Sun, Jan 11, 2015 - Page 9 News List

EU countries get tough on Greece amid fears of exit from euro

By Liz Alderman  /  NY Times news service, PARIS

As a caustic election campaign in Greece revives fears that the country could leave the euro, European officials are taking an increasingly hard line toward Athens, saying they want to keep Greece in the single currency, though not at any cost.

The admonishments have stacked up in recent days — from Berlin, Paris and Brussels — intensifying what is shaping up to be another high-stakes standoff between Europe’s leaders and the eurozone’s most troubled country.

Since the previous acute Greek political crisis in 2012, European leaders have spent their time building firewalls against the kind of financial contagion that has rocked the continent before and their stiff warnings to some extent reflect their confidence that the eurozone would survive Greece’s exit.

Yet the turmoil in Greece is demonstrating its potential to rattle financial markets, adding an untimely sprinkling of anxiety to a heaping of external factors that helped drive the euro to a nine-year low against the US dollar on Monday.

To the evident dismay of European officials — and international markets — the narrow frontrunner for the Jan. 25 election appears to be Alexis Tsipras, head of the leftist SYRIZA party.

Although Tsipras has made it clear that he would like to keep Greece in the eurozone, he has also vowed to repudiate parts of the nation’s debt, roll back the austerity measures required by its international creditors and renegotiate deals with them that have given Athens access to billions in aid.

Following through on such pledges could cost Greece’s creditors — and European taxpayers — tens of billions of dollars, particularly if financial markets become strained by uncertainty.

The possibilities are once again raising an existential question for European leaders: What cost are they willing to bear to keep Greece in the eurozone?

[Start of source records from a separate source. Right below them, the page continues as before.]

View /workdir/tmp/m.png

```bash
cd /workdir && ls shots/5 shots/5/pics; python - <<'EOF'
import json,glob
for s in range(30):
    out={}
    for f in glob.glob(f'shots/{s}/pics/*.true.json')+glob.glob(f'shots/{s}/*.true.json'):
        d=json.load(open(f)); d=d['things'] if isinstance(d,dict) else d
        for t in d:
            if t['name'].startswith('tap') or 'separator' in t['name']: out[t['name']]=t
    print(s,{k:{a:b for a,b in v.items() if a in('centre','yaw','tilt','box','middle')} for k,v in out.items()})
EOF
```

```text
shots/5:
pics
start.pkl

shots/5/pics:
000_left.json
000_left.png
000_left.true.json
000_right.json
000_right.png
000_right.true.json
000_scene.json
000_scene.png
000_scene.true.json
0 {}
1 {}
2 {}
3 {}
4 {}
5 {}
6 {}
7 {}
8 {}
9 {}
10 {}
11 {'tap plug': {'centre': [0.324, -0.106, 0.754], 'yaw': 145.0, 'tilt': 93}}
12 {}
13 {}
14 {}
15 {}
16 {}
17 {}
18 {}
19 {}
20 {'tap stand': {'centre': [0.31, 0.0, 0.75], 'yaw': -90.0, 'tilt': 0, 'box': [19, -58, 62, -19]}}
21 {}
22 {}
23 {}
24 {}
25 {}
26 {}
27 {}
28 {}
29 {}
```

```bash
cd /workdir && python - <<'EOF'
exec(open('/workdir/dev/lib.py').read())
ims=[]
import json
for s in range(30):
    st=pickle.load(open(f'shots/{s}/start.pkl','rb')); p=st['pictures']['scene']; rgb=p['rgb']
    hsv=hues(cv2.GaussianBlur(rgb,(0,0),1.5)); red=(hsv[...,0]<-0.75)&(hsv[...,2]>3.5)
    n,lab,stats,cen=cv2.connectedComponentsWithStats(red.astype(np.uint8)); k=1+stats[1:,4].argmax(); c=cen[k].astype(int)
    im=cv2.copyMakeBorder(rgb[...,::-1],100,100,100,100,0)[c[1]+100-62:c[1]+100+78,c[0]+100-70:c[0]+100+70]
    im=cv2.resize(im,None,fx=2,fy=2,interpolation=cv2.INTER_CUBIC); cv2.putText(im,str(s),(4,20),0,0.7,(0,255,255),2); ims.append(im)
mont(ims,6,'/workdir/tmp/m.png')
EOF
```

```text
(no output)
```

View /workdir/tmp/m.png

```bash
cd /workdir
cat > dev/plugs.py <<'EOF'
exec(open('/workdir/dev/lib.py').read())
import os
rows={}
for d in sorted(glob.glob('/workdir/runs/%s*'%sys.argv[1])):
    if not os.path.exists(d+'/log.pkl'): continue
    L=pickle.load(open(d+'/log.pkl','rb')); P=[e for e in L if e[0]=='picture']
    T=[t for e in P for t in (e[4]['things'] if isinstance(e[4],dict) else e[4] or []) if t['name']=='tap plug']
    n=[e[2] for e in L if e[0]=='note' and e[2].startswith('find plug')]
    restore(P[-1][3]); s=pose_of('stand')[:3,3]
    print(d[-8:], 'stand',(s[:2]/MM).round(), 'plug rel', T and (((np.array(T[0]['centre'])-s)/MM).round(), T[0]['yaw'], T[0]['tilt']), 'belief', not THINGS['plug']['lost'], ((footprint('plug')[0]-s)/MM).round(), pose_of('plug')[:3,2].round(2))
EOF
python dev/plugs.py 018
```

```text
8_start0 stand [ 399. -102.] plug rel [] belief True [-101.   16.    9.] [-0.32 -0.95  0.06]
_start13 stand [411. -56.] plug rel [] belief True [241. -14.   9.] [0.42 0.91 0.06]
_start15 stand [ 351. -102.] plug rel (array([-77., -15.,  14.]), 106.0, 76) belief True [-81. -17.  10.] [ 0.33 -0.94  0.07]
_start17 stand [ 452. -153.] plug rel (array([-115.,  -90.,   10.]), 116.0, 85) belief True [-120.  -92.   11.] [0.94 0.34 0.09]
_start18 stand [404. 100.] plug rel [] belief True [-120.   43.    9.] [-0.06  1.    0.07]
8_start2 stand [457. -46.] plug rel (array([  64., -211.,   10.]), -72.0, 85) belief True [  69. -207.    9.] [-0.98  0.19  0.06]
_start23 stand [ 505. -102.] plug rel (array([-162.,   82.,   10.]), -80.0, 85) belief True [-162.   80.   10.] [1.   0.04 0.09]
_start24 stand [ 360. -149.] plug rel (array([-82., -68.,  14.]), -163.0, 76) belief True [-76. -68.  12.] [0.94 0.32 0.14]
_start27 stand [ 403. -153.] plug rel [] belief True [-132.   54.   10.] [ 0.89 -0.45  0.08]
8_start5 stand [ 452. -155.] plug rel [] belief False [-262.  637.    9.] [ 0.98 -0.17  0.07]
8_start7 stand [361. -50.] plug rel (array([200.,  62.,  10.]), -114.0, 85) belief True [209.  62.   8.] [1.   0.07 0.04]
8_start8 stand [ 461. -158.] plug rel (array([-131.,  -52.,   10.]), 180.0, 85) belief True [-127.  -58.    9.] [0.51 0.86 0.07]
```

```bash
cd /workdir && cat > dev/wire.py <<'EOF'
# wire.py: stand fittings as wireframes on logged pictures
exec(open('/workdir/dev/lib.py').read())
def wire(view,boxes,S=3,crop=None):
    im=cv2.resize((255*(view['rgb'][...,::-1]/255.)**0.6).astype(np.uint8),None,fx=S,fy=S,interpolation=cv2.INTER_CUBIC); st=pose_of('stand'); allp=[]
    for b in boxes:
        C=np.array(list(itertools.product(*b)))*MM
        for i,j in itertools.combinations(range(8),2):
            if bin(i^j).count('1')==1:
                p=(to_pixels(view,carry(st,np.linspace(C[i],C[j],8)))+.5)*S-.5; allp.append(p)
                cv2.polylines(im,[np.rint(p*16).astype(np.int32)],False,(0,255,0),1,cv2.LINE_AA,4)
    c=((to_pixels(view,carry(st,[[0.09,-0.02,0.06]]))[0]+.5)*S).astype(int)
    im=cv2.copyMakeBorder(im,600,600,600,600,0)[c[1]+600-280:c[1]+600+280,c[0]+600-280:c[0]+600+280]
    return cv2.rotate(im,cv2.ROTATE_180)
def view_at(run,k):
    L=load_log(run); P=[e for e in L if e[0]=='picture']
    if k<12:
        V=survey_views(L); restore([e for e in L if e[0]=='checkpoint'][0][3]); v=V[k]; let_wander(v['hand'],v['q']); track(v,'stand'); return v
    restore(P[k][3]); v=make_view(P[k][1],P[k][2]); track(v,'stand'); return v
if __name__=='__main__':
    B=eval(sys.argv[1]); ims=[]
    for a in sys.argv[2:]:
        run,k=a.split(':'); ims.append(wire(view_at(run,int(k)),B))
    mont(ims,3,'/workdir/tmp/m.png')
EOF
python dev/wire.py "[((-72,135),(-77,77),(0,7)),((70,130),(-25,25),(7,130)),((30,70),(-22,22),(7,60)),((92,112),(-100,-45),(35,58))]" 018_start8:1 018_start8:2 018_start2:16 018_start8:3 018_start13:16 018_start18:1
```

Their answer, for now, has amounted to a tough line, particularly from austerity-minded Germans.

On Monday, German Minister of the Economy Sigmar Gabriel said that Europe would not accept undermining the stability that has returned to the eurozone over the past couple of years.

“We aren’t vulnerable to blackmail,” he said in an interview with German newspaper Hannoversche Allgemeine. “We expect from the Greek government — regardless of who will form it — that the agreements made with the EU will be respected.”

Last week, German Minister of Finance Wolfgang Schaeuble cautioned Athens against moving away from its current economic reforms, saying: “If Greece takes another path, it will be difficult. Any new government will have to stick to the agreements made by its predecessor.”

In an acknowledgment of the delicacy of the situation, German officials on Monday quickly backed away from a weekend report by Der Spiegel magazine suggesting that German Chancellor Angela Merkel and Schaeuble believed that the eurozone could cope if Greece quit the euro and returned to the drachma.

A Berlin government spokesman denied that contingency plans had been made for such a possibility and insisted that Germany wants Greece to remain in the eurozone.

Officials in Brussels also emphasized on Monday that membership in the bloc was “irrevocable,” although they left open to what extent Athens could renegotiate the terms of its bailout after the election.

“The euro is here to stay,” European Commission spokeswoman Annika Breidthardt said.